商朝是一个宗教色彩很浓的时期,“先鬼而后礼”,无论诸如对外战争、祭祀等国之大事,还是狩猎以及天气变化的琐事,巫师都会将其刻在甲骨上问卜于鬼神,而鬼神的旨意也会镌刻下来……。

山东博物馆收藏有一枚氐众人卜甲,是龟腹甲的一部分,上面的文字大意是:“未来辛×日,能否呼招亚,腾传众人至丁录,以保卫殷王。”同样存于山东博物馆的鬼方卜骨则记载了商代的敌人鬼方,虹不隹年卜骨则记载了彩虹天象。

刻字的甲骨以龟甲和牛骨居多。龟甲又称为卜甲,多用龟的腹甲;兽骨又称为卜骨,多用牛的肩胛骨,也有羊、猪、虎骨及人骨。

一把刻刀,一片片龟甲兽骨,瘦劲锋利的笔触鲜活着妇好、武丁的故事以及一幕幕简单然而虔诚的生活画卷。这些与鬼神沟通的文字,一笔一划,朴质方正,华夏的文字,从诞生之初,从甲骨之上,就在铸风骨,写春秋。独特而悠久的华夏文明,就这么从一片片甲骨上孕育、生长、蔓延……。

《尚书》记载,“惟殷先人,有典有册”。承载了商人生活图景和文明基因的甲骨都被郑重地保存起来,成为国家文献。殷墟遗址的YH127甲骨窖穴展馆,是至今出土甲骨最多的一坑,被誉为“世界上最早的图书馆”、“中国最早的档案库”,总共出土17096片龟甲。

就在窖穴的一边,有着一具和甲骨一同埋在一起的人骨,专家推测是当时看管这一坑甲骨资料的管理员,永远地守护着人类历史上最古老的书籍,不离不弃。

这个管理员并不知道,随着周代商,卜筮逐渐退潮,汉字很快就抛弃了甲骨,拥抱钟鼎——商周时期,青铜器的礼器以鼎为代表,乐器以钟为代表,钟鼎便代指青铜器

商朝钟鼎上只有寥寥数字,到商亡时钟鼎文最长也不过四十余字。进入周朝,青铜器上开始出现洋洋洒洒的长文,钟鼎开始成为甲骨之后的又一文字载体。或许周人认为,文章千古事,自然也得千年不朽的青铜器才能承受。

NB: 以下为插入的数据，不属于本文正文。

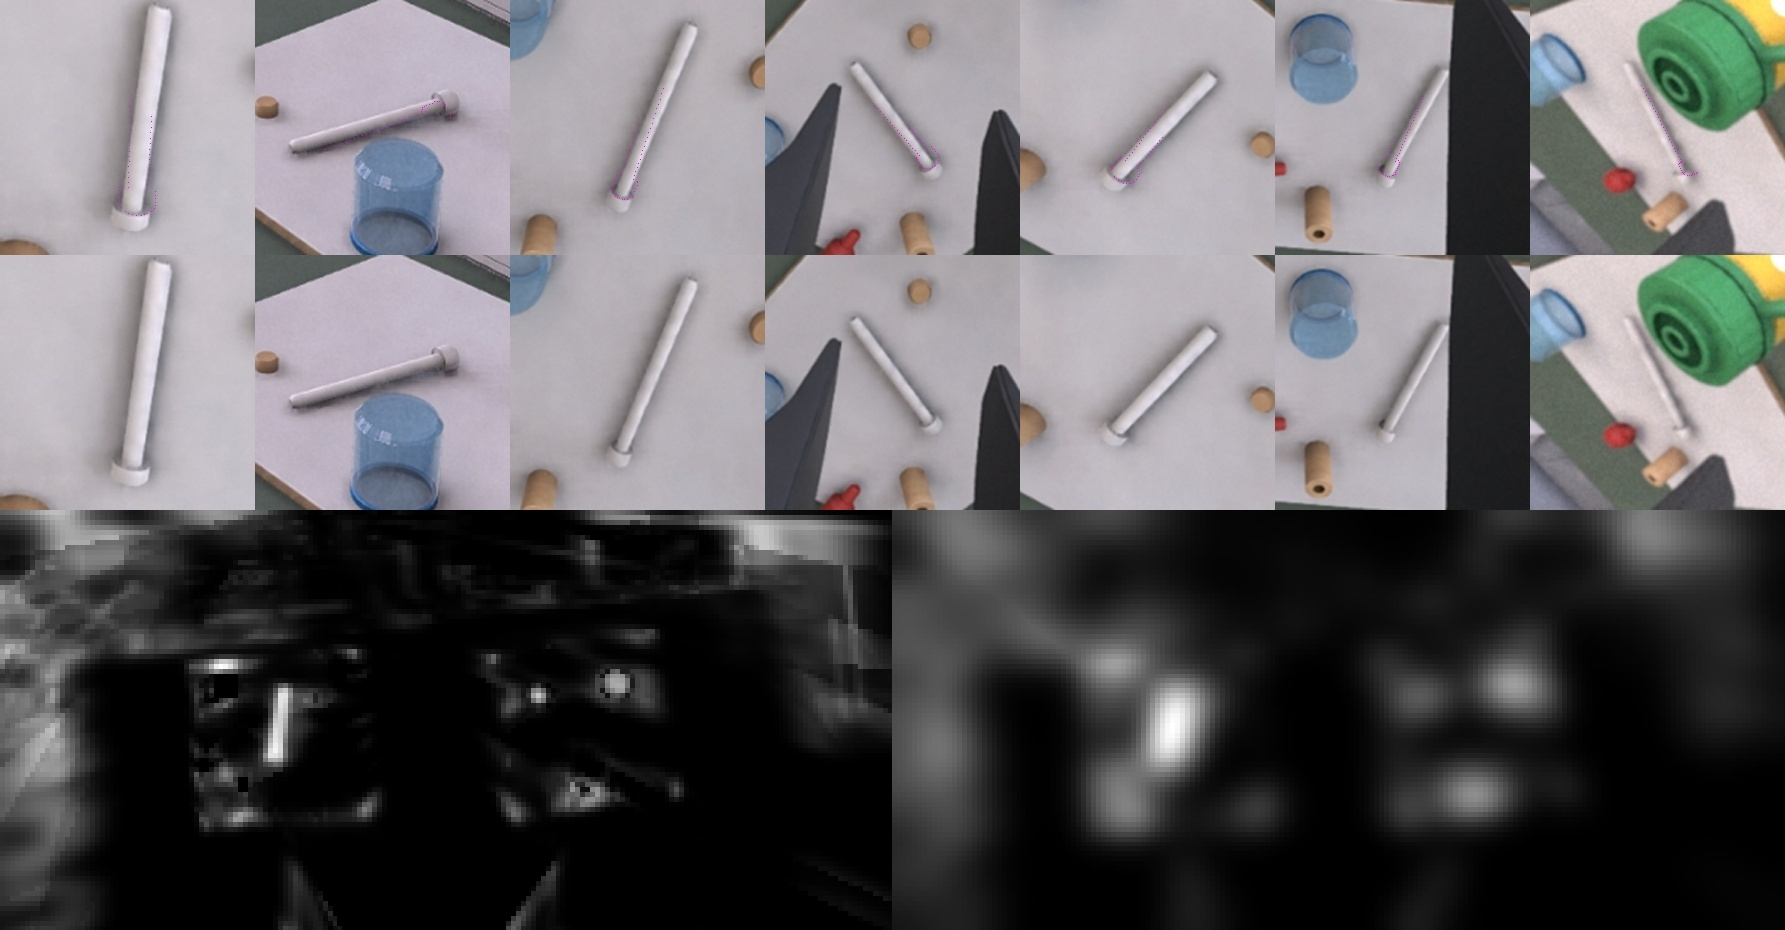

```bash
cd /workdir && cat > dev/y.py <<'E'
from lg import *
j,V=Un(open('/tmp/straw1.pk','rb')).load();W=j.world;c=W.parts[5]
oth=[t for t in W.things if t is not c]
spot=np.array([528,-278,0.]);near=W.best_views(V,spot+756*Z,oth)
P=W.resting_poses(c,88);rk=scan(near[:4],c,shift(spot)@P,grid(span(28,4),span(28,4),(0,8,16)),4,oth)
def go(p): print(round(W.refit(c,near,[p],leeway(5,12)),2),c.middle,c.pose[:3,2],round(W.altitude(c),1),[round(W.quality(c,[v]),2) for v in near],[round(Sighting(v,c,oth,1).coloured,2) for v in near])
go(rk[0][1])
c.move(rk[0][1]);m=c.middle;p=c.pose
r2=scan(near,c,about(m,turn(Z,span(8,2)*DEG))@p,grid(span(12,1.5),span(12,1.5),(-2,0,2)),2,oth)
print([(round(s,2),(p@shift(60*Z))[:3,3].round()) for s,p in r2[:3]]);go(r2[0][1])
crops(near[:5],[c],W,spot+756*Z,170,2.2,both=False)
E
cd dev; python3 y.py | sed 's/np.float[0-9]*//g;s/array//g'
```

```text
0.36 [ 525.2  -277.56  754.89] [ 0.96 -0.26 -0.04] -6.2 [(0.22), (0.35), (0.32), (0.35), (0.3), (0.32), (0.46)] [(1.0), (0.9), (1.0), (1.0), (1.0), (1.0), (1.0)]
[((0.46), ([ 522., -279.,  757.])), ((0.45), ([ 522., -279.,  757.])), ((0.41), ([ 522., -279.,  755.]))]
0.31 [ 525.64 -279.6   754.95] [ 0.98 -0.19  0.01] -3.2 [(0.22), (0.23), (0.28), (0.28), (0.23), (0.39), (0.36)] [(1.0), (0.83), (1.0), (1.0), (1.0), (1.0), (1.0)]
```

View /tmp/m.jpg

台湾博物馆的镇馆之宝毛公鼎,是真正的国之重宝,是商周刻有文字青铜器文字篇幅最长的一件,文字记载的是周王为了中兴周王室,重用毛公并赐封的事,被评为“抵得一篇尚书”。中国国家博物馆的虢季子白盘记载了虢季子白率领军队与少数民族猃狁之战。台湾博物馆的另一件镇馆之宝,西周晚期的散氏盘,记载的则是西周时散国和邻国解决土地纠纷的协议。昭王南巡,穆王西狩的故事就都是钟鼎记载

甲骨之前,人类就开始在陶器上刻字,但钟鼎文的书写却并没有那么简单。

在制作青铜器时,事先用黏土或者是木板制成的铭文的模具上刻好祀典、赐命、诏书、征战、围猎、盟约等活动或事件的记录,灌注铜水冷却后,文字就留在了青铜器上,或是凝重的金文,或是流畅的草篆……。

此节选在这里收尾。